Pio Palazzolo, coordinatore di Progetto Sardegna: «Sull’arsenale non possiamo stare a guardare»

 

   Iniziano i primi colpi di fioretto tra i candidati a sindaco e le persone che entreranno a fare parte delle rispettive liste. È la volta di Pio Palazzolo, coordinatore di Progetto sardegna, che bacchetta Angioletto Comiti, aspirante sindaco e fondatore della lista «Isole per l’Europa». Palazzolo si riferisce alle recenti dichiarazioni di Comiti a proposito dell’arsenale e dell’ospedale militare: in particolare alla richiesta di interessamento da parte del presidente Soru sulla futura destinazione delle strutture. «Caro Comiti - scrive Pino Palazzolo in un documento - le faccio notare che le sue sollecitazioni e raccomandazioni al presidente della Regione, giungano tardive e pleonastiche».
 «Infatti - spiega Palazzolo - già dal mio primo incontro con Soru, risalente al novembre dello scorso anno, e così via negli incontri successivi, sino a quello avvenuto in occasione della visita a La Maddalena, e in altri intercorsi nel frattempo, ho avuto modo di trattare in modo approfondito e diretto di questi e di altri argomenti che, oltretutto, sono stati alla base del mio programma per le «regionali» e hanno costituito i «perché» della visita del presidente nel nostro paese».
 Senza polemiche, ma solo per precisazione, Palazzolo si dice contento che ci siano persone che, pur avendo scelto una via diversa, stiano dalla sua parte e che quindi si configuri una certa convergenza d’idee. «Dobbiamo preparare il terreno - prosegue Palazzolo - perché si volti pagina nella gestione dell’economia isolana: da economia assistita (visto che il gettito delle due marine che occupano gran parte del nostro territorio si è ridotto in maniera sensibile e si ridurrà sempre più fino a sparire) a economia d’impresa di carattere cantieristico, portuale, turistico e alberghiero, commerciale, di valorizzazione dell’ambiente e della sua tutela che passa anche per una programmazione di gestione intelligente del territorio (Puc), e per una diversa concezione del Parco, vedi richiesta di cambiamento della legge quadro istitutiva dello stesso.
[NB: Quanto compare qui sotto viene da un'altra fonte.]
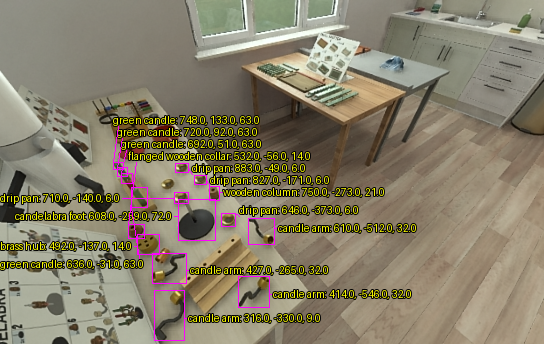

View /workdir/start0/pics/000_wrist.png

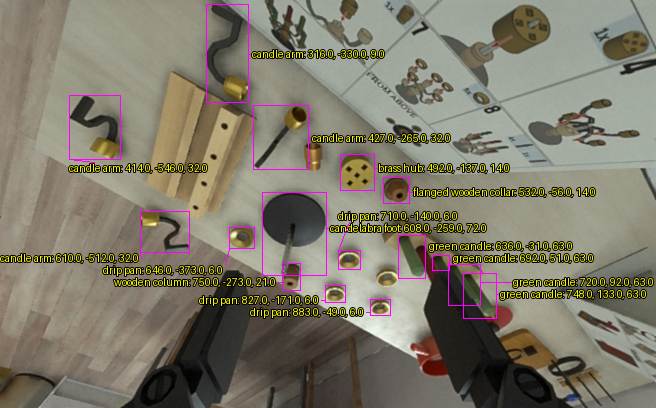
Come - prosegue - in animo nelle direttrici programmatiche della coalizione «Sardegna Insieme» e come il presidente Soru sta cercando di attuare in concerto con il Ministero dell’Ambiente. Dobbiamo avviarci su sentieri per noi non noti e per questo abbiamo bisogno di acquisire una forma mentis innovativa, ma abbiamo bisogno anche di sapere bene e per tempo se e come saremo finalmente padroni della gestione completa del nostro territorio. Se finalmente saremo noi a programmare il nostro futuro senza che questo venga stabilito altrove senza il nostro contributo, da «accordi segreti» o da «leggi quadro» che non ci appartengono, e che ci sono piovuti addosso. Per questo - termina Pino Palazzolo - dobbiamo essere coesi e propositivi. Dobbiamo prendere coscienza della nostra forza contrattuale per valorizzare il territorio nel quale viviamo, per renderlo accogliente, ricettivo e proiettato verso un futuro certo, progettato e voluto da noi».